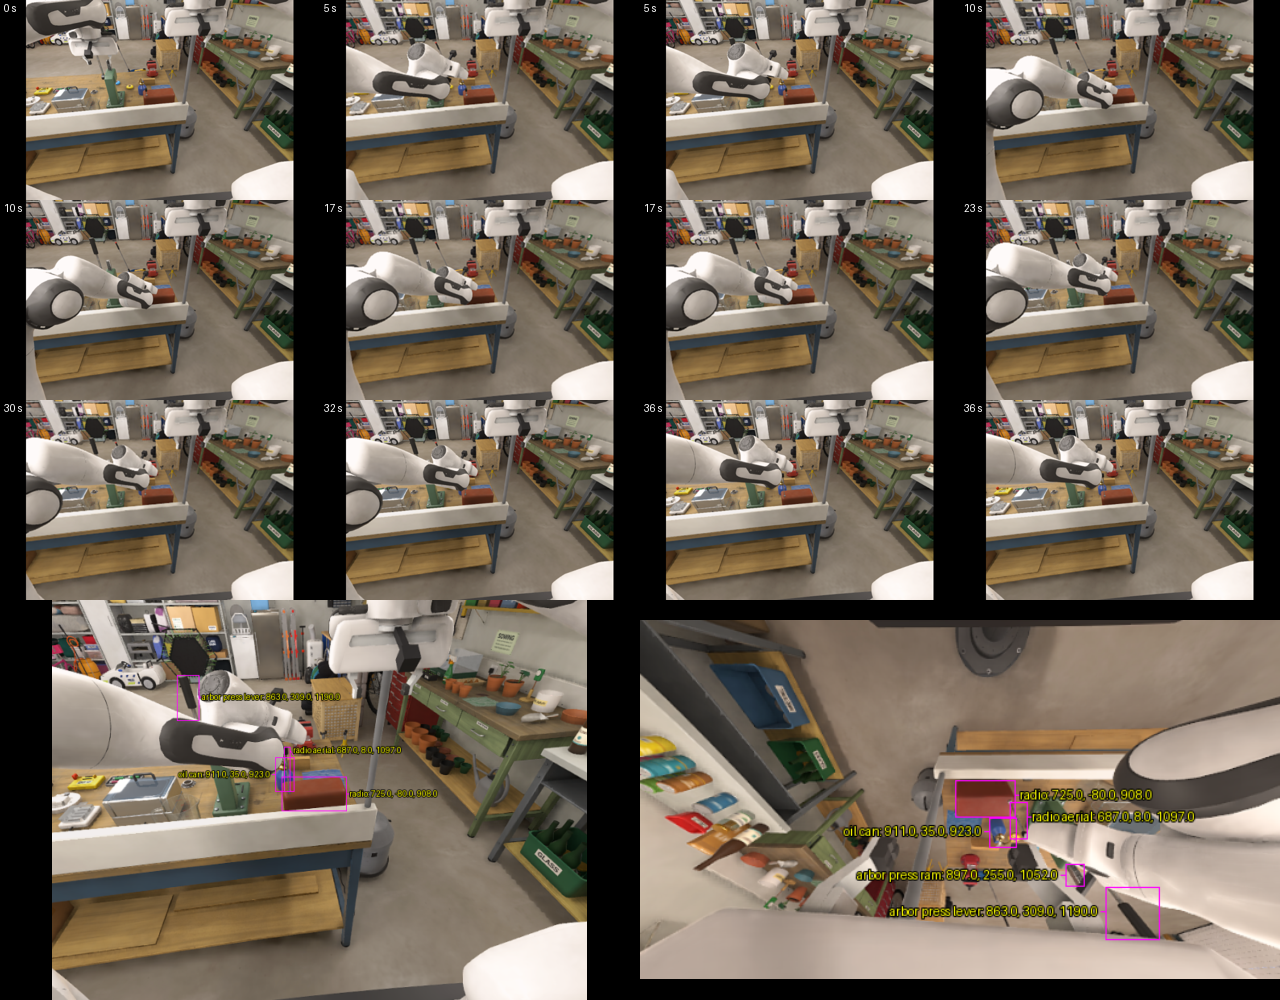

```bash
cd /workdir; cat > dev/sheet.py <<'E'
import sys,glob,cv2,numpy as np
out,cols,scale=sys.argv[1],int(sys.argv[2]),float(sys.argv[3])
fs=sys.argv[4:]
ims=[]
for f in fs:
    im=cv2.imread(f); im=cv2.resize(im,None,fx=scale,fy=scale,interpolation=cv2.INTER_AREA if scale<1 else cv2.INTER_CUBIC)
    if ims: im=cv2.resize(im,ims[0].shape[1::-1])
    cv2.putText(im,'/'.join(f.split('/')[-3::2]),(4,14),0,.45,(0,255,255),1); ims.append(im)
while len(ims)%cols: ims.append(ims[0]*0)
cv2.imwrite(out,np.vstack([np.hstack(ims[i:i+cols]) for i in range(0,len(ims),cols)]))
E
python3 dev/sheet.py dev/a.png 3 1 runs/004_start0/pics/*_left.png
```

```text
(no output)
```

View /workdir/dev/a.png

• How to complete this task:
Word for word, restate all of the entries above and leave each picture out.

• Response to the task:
```bash
cd /workdir; cat > dev/sheet.py <<'E'
import sys,glob,cv2,numpy as np
out,cols,scale=sys.argv[1],int(sys.argv[2]),float(sys.argv[3])
fs=sys.argv[4:]
ims=[]
for f in fs:
    im=cv2.imread(f); im=cv2.resize(im,None,fx=scale,fy=scale,interpolation=cv2.INTER_AREA if scale<1 else cv2.INTER_CUBIC)
    if ims: im=cv2.resize(im,ims[0].shape[1::-1])
    cv2.putText(im,'/'.join(f.split('/')[-3::2]),(4,14),0,.45,(0,255,255),1); ims.append(im)
while len(ims)%cols: ims.append(ims[0]*0)
cv2.imwrite(out,np.vstack([np.hstack(ims[i:i+cols]) for i in range(0,len(ims),cols)]))
E
python3 dev/sheet.py dev/a.png 3 1 runs/004_start0/pics/*_left.png
```

```text
(no output)
```

View /workdir/dev/a.png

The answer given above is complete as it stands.